这男人此刻近乎哀求的温软语气,偏偏令山茶更清晰地忆起他以往的凶暴与狠戾。
他曾经狼一般森冷可怖的眼神、浮在嘴角的残忍的笑,以及那些令人发指的辱人行径跟言语……这一切的一切,无不是烙印在她脑海最深处的噩梦。
无论他如今是真是假、如何改变,又怎能抹去这些恐怖伤痛的记忆?就算他从此百倍弥补,又如何能填平横亘在他们之间那互为因果、难辨是非的仇怨之壑?
为什么?他为什么要那样开始,亲手酿出这样一个局,又妄想要从头改写?凭什么他就该来决定别人的命运?
抹不掉的从前,已经注定了不会有今后。
“如果你真的有心要对我好,杀了我。我爹害死你父母,你又杀了我爹娘;如今我杀了你的孩子,你再杀了我,这样,再公平不过。”
山茶干裂的唇微启,不带任何情感地吐出极其平缓的一句,似是已经经过了千年的思考,笃定而镇静。

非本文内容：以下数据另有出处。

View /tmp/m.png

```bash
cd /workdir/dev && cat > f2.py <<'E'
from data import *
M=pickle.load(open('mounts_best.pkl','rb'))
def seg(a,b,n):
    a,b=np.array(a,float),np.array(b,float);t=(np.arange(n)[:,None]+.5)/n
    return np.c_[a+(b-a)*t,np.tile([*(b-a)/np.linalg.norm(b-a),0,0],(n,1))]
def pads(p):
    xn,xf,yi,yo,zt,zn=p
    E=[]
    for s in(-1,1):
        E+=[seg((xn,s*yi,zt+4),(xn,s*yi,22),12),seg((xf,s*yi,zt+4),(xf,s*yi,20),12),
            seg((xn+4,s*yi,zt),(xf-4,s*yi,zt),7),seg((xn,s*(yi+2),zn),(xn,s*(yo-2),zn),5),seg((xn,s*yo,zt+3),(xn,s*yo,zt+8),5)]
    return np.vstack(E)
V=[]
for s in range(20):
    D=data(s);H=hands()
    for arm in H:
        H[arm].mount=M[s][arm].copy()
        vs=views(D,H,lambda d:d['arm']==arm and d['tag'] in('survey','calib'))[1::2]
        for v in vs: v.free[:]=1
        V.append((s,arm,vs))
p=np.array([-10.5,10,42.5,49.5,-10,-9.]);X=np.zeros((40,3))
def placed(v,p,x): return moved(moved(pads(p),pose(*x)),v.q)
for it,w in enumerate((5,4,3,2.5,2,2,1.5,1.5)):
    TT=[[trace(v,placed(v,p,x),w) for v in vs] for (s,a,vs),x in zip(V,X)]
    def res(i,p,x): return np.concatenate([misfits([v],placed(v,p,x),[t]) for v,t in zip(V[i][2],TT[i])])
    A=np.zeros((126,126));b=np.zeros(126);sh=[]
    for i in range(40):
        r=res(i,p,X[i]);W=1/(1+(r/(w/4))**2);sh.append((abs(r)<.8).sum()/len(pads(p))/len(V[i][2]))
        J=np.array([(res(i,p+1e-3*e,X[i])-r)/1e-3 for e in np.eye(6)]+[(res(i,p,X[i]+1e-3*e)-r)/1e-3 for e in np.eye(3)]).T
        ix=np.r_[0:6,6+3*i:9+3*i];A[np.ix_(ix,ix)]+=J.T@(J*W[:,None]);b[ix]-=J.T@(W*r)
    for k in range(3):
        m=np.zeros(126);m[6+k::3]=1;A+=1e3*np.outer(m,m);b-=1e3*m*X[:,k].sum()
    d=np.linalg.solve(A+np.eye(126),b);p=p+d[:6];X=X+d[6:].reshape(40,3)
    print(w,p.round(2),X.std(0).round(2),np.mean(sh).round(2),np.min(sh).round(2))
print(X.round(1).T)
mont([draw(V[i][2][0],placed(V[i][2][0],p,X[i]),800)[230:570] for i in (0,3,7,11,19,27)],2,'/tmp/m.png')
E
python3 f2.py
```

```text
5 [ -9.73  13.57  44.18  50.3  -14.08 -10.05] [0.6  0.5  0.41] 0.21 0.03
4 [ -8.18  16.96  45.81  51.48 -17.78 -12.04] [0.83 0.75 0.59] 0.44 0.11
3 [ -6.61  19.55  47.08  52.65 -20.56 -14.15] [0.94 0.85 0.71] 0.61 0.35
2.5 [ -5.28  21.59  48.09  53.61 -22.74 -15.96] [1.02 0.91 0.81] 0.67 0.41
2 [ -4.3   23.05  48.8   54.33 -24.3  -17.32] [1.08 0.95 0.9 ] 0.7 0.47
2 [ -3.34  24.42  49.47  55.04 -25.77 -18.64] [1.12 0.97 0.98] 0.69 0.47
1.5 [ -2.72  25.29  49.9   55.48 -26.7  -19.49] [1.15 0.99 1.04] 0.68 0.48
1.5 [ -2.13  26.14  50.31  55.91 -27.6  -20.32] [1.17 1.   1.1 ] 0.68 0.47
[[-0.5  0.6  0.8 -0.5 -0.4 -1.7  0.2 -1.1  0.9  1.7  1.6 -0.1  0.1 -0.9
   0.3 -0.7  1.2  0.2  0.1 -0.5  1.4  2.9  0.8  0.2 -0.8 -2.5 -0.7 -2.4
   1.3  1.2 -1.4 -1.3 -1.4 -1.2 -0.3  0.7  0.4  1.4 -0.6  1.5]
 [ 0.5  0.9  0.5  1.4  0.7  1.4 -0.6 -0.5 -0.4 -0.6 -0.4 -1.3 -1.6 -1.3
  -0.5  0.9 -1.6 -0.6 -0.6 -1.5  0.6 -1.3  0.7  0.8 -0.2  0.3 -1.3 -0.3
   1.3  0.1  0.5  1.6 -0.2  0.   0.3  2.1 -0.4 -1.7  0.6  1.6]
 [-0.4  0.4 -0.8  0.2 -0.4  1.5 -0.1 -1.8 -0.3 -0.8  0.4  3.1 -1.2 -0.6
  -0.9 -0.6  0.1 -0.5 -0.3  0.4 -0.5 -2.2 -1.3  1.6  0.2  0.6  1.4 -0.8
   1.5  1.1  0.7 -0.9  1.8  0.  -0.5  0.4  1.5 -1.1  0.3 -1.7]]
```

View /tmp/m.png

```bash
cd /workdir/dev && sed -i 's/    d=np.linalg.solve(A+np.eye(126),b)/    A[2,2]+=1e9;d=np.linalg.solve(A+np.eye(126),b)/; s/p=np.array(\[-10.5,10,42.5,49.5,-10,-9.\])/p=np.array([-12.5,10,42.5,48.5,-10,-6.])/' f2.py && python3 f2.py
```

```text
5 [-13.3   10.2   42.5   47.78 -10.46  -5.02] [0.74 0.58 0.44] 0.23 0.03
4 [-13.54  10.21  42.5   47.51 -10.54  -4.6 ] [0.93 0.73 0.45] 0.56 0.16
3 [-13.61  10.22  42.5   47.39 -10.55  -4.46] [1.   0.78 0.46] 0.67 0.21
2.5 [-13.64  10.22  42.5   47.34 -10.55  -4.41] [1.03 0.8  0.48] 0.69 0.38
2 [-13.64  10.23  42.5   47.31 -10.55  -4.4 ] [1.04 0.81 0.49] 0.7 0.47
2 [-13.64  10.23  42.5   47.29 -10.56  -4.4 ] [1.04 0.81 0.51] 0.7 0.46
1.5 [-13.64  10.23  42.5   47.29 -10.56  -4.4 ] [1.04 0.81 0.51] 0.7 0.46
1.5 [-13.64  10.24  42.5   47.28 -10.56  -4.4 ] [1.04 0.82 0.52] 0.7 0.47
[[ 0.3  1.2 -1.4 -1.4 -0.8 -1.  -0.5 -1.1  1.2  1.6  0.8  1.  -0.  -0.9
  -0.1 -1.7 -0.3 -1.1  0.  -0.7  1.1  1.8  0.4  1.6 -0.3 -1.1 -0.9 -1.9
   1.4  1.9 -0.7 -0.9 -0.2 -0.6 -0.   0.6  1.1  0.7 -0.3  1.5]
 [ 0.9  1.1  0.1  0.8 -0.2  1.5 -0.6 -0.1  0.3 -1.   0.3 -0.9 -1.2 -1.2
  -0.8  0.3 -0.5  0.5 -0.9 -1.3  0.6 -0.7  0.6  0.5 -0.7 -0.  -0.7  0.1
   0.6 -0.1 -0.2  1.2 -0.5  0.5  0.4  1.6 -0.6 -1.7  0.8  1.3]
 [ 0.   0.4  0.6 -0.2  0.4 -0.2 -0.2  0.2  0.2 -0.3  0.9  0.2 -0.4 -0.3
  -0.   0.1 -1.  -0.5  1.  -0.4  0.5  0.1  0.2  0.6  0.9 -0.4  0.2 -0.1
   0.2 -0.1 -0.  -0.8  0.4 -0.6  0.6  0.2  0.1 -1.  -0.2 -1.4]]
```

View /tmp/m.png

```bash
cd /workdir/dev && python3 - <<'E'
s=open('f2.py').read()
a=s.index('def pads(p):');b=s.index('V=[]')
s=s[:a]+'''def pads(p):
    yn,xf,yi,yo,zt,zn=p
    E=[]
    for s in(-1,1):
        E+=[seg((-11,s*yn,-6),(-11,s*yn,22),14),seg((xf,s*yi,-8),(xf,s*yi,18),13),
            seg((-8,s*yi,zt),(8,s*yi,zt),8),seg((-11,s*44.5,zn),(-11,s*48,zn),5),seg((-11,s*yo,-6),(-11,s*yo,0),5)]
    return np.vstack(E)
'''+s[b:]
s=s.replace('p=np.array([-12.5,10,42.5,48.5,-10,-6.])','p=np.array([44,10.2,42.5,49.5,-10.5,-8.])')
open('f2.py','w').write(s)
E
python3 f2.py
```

百里玄月瞬间觉得有种清晰的绝望迅速弥漫了他的心,令他顿时失去了所有的气力。
原来她自始至终没有改变过!她没奢望过逃离,却一心想用死来摆脱他。胸口处有种撕裂般的疼痛在蔓延,似乎连呼吸都是痛楚的。
“我说过,我不会杀你。”他沙哑着嗓子,语调低颓。
“那就放我走。”
山茶的声音很轻、很淡,却很坚定。
终于听到了他最怕听到的话。百里玄月的心顿时坍塌得不成样子。
原来,做错过的事,要求得原谅竟是这样难。早知如此,悔不当初。
假如当初他不那么欲念熏心,没命地蹂躏她;假如当初他不那么卑鄙自私,违心地折辱她;假如他当初能大胆有担当地站到大哥面前说:这个女子,我想留下!并从那一刻起便好好待她,那么,此时,会不会是截然不同的景象?或许,眼前这个明丽质朴的姑娘这会儿正怀抱着他们的小婴孩,带着一脸羞涩幸福的笑意望着他,用她甜甜的声音唤他一声梦寐以求的“月”……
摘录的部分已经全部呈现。